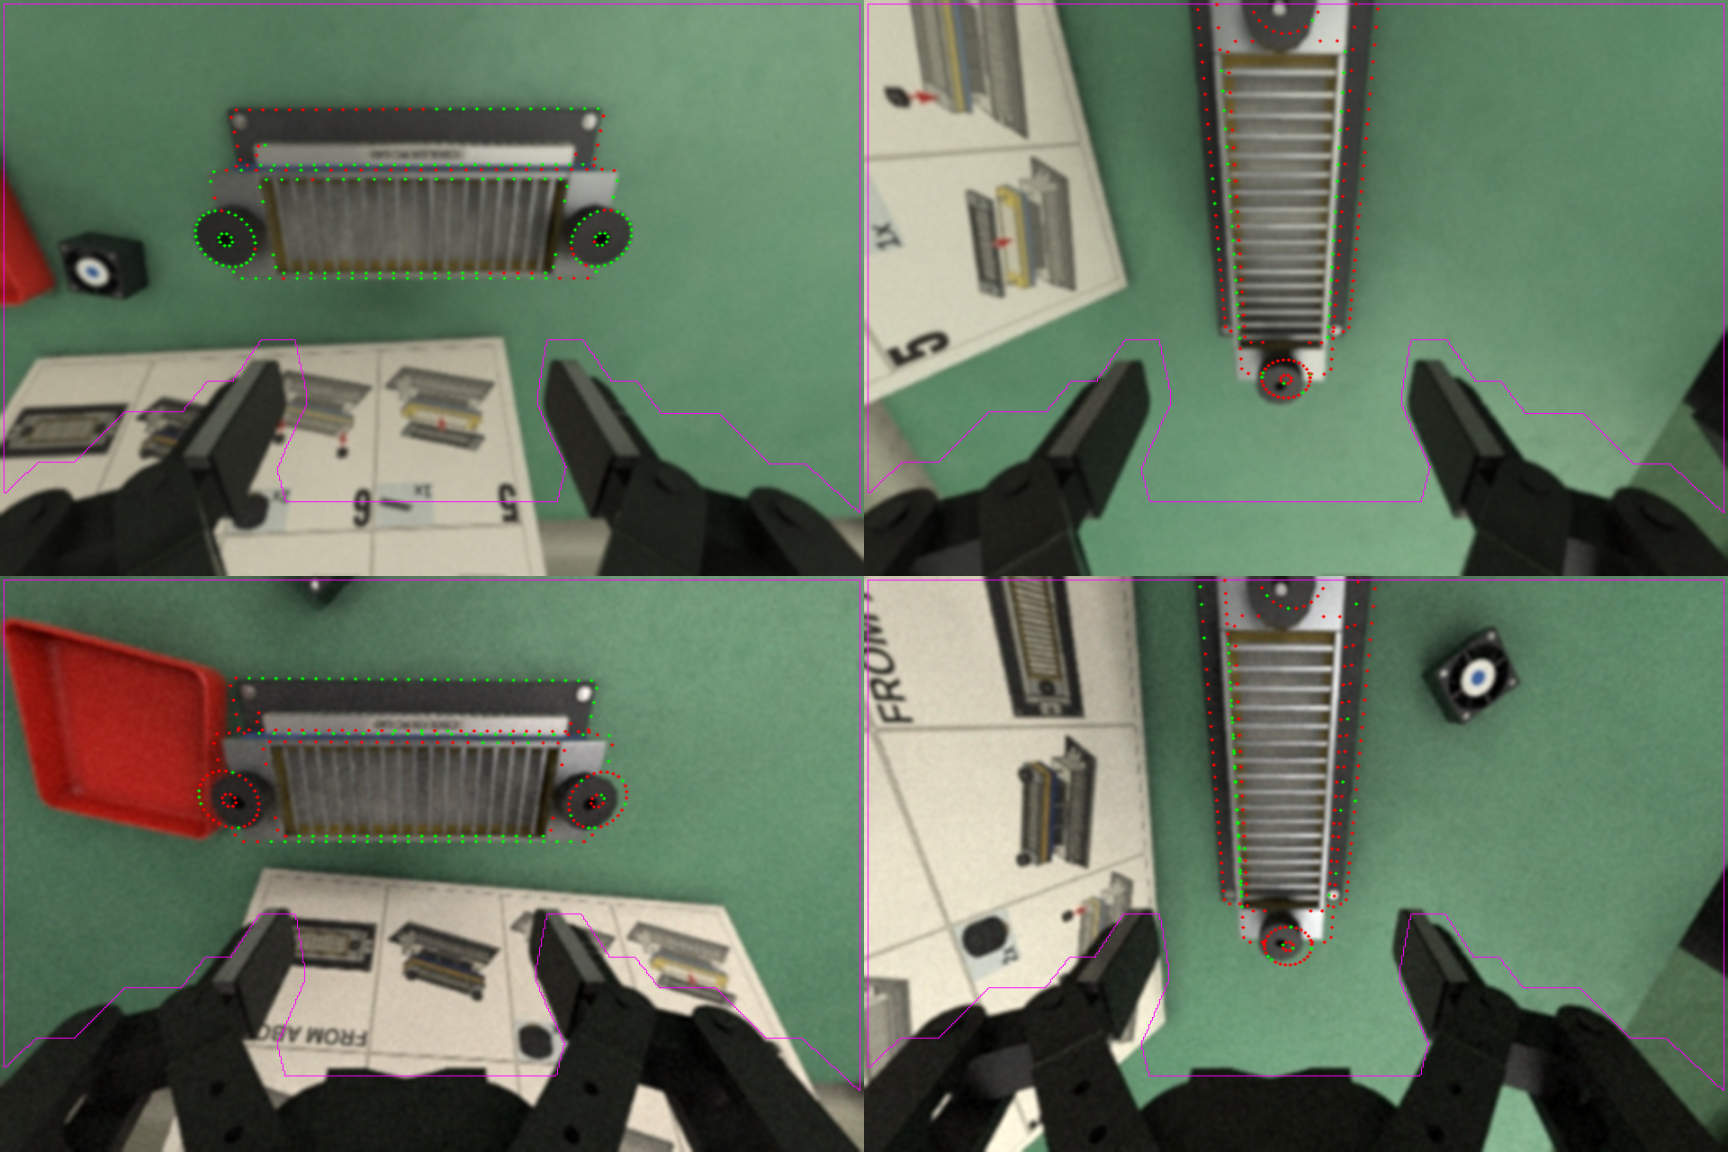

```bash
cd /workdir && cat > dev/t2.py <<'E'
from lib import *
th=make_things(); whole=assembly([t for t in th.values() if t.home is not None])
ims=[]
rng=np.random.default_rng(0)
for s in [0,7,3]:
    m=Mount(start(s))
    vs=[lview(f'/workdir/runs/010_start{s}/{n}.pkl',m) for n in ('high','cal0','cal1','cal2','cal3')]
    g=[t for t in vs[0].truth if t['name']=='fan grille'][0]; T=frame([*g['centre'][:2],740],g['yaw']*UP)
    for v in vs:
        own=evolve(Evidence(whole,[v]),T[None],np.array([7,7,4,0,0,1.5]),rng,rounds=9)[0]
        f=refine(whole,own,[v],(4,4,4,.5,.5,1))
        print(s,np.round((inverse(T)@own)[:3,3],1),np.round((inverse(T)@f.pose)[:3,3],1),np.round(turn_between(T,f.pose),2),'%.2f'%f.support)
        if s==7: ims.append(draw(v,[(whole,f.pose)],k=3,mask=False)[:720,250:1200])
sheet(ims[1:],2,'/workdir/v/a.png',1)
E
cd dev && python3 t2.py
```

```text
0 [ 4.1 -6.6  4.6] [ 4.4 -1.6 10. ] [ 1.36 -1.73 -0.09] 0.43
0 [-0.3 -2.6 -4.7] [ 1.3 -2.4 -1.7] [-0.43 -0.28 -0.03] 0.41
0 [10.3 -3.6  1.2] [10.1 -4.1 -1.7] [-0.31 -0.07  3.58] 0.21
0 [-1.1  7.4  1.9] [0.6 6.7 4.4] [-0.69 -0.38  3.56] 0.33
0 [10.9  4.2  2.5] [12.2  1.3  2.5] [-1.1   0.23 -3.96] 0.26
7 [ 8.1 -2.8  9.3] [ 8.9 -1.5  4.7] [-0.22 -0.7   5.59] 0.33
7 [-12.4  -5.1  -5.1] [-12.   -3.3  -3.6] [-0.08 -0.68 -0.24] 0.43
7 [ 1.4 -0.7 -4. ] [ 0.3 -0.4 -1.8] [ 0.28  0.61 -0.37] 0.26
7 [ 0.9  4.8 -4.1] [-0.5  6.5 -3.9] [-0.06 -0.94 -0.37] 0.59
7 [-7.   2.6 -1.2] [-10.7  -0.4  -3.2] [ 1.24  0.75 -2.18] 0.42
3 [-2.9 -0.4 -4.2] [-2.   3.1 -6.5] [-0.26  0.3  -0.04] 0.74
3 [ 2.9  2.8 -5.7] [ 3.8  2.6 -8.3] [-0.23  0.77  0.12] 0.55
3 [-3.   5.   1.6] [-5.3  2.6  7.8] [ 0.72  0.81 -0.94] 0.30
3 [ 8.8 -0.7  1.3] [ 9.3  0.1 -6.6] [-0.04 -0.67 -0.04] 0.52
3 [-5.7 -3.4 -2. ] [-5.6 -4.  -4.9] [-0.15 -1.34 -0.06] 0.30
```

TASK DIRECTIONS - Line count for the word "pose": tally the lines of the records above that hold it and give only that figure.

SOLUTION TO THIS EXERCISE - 2